C’est avec le même discours décomplexé que l’Italienne Chiara Ferragni, alias The Blonde Salad, gère sa petite affaire. As de la mise en scène, elle ne laisse pas passer un jour sans qu’une marque ou plus ne soit mise en avant sur son compte instagram qui compte plus d’un demi-million d’adeptes. Entourée de son « crew », elle facture entre 50 000 et 68 000 euros la prestation.
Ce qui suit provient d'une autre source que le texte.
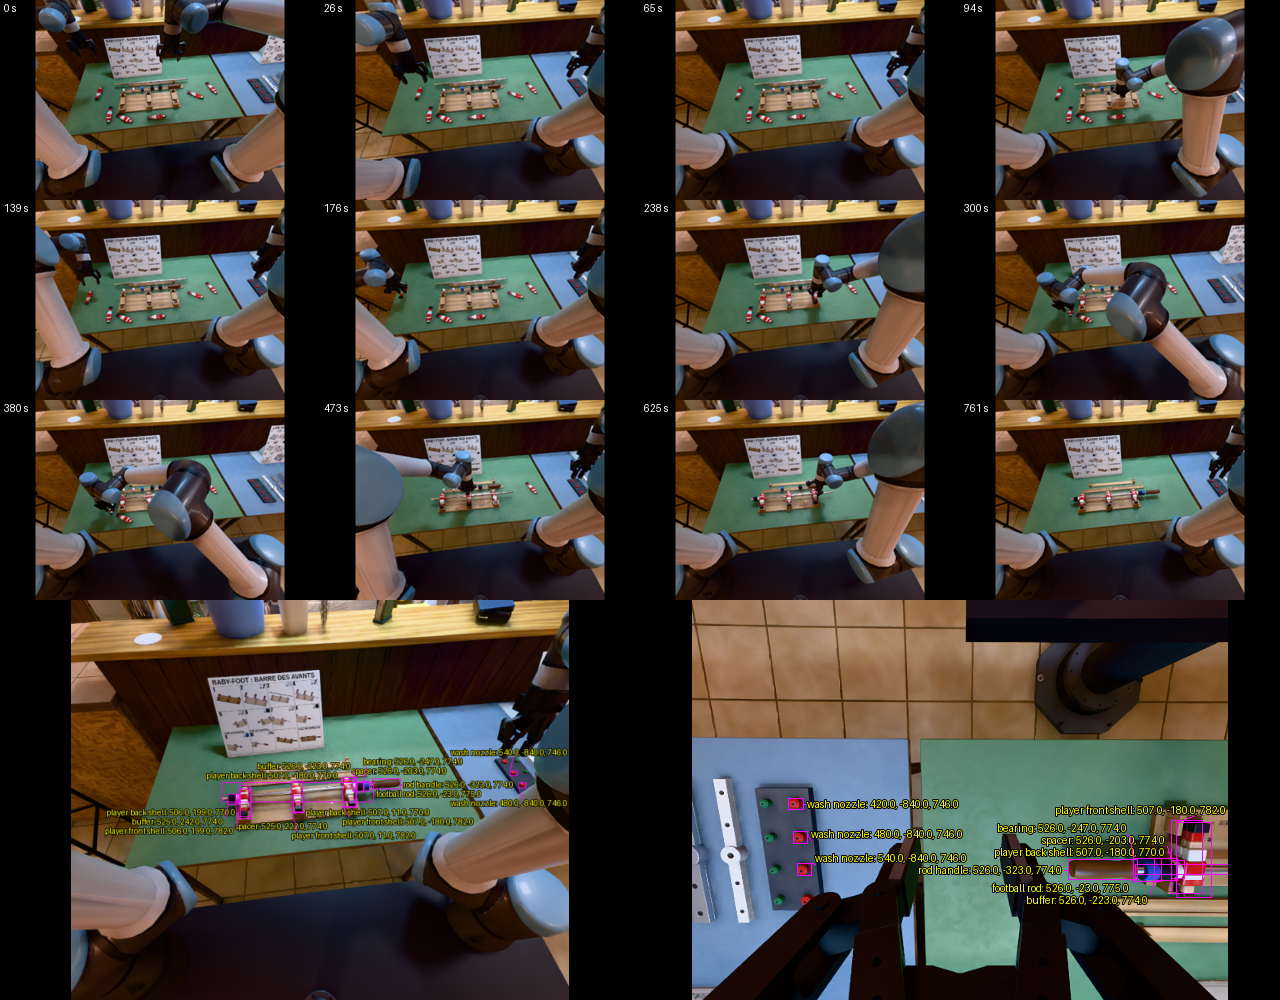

D’où l’apparition de ces nouvelles agences de gestion de talents qui montent collaborations et billets sponsorisés. « Les profils sont tellement différents que nous préférons désormais parler d’’influenceurs » souligne Elodie Jacquemond, de l’agence Talent Agency, qui gère notamment les phénomènes français Kenza Sadoun-el Glaoui et Margaux Lonnberg. « Ce que ces filles ont à vendre, c’est leur identité de “copine 2.0” et les liens de confiance qu’elles ont tissé avec ceux qui les suivent. »

« Certaines personnes pensent que ça s’est passé en une nuit, mais sept ou huit ans, c’est long », insiste Imran Amed, fondateur du site Business of Fashion. Ce Canadien de 39 ans est devenu l’un des experts les plus influents de l’industrie de la mode. Son site, devenu référent, n’était pourtant qu’un blog en 2007, lorsqu’il le lance depuis le canapé de sa studette d’étudiant à Londres. « Ni Scott ni moi ne pensions que nous allions devenir riches ! »

En mars 2014, Suzy Menkes annonce, à 70 ans, qu’elle quitte son vieil Herald Tribune et devient reporter DIGITAL pour les éditions Condé Nast. Depuis, elle n’a de cesse d’alimenter ses comptes Twitter et Instagram. Il y en a qui apprennent plutôt vite.

Décembre 2014. Épilogue.


Dans un salon feutré du ixe arrondissement, lumière tamisée et ballons de Bourgueuil, quatre RP de la mode soupirent. Ils ne sont pas vieux, 35 ans et des poussières, mais déjà ils se sentent dépassés. L’un d’eux travaille dans une vénérable maison parisienne quasi centenaire. Horreur, on vient d’y nommer à la direction de la communication l’ancien « community manager » d’une maison rivale. L’autre, responsable de la communication dans une immense marque de luxe ironise : « Ils sont six, chez nous, pour gérer le digital. Une pour gérer les blogueurs européens, une pour gérer les blogueurs monde, trois pour gérer les réseaux sociaux et une autre pour chapeauter tout ça. » Oui les blogueurs ont acquis un tel pouvoir que des services entiers sont consacrés à leur bien-être. Une autre renchérit, désespérée : « Une blogueuse américaine a posté juste derrière notre billet sponsorisé une autre collaboration. Du coup le nôtre est passé inaperçu. Elle n’a pas joué le jeu. » Et de conclure : « C’est vous, les journalistes, qui les avez faits. Mais ce sont nous qui les avons mal éduqués. » Cette valse à trois temps, quelque peu bancale, n’a pas fini d’être dansée.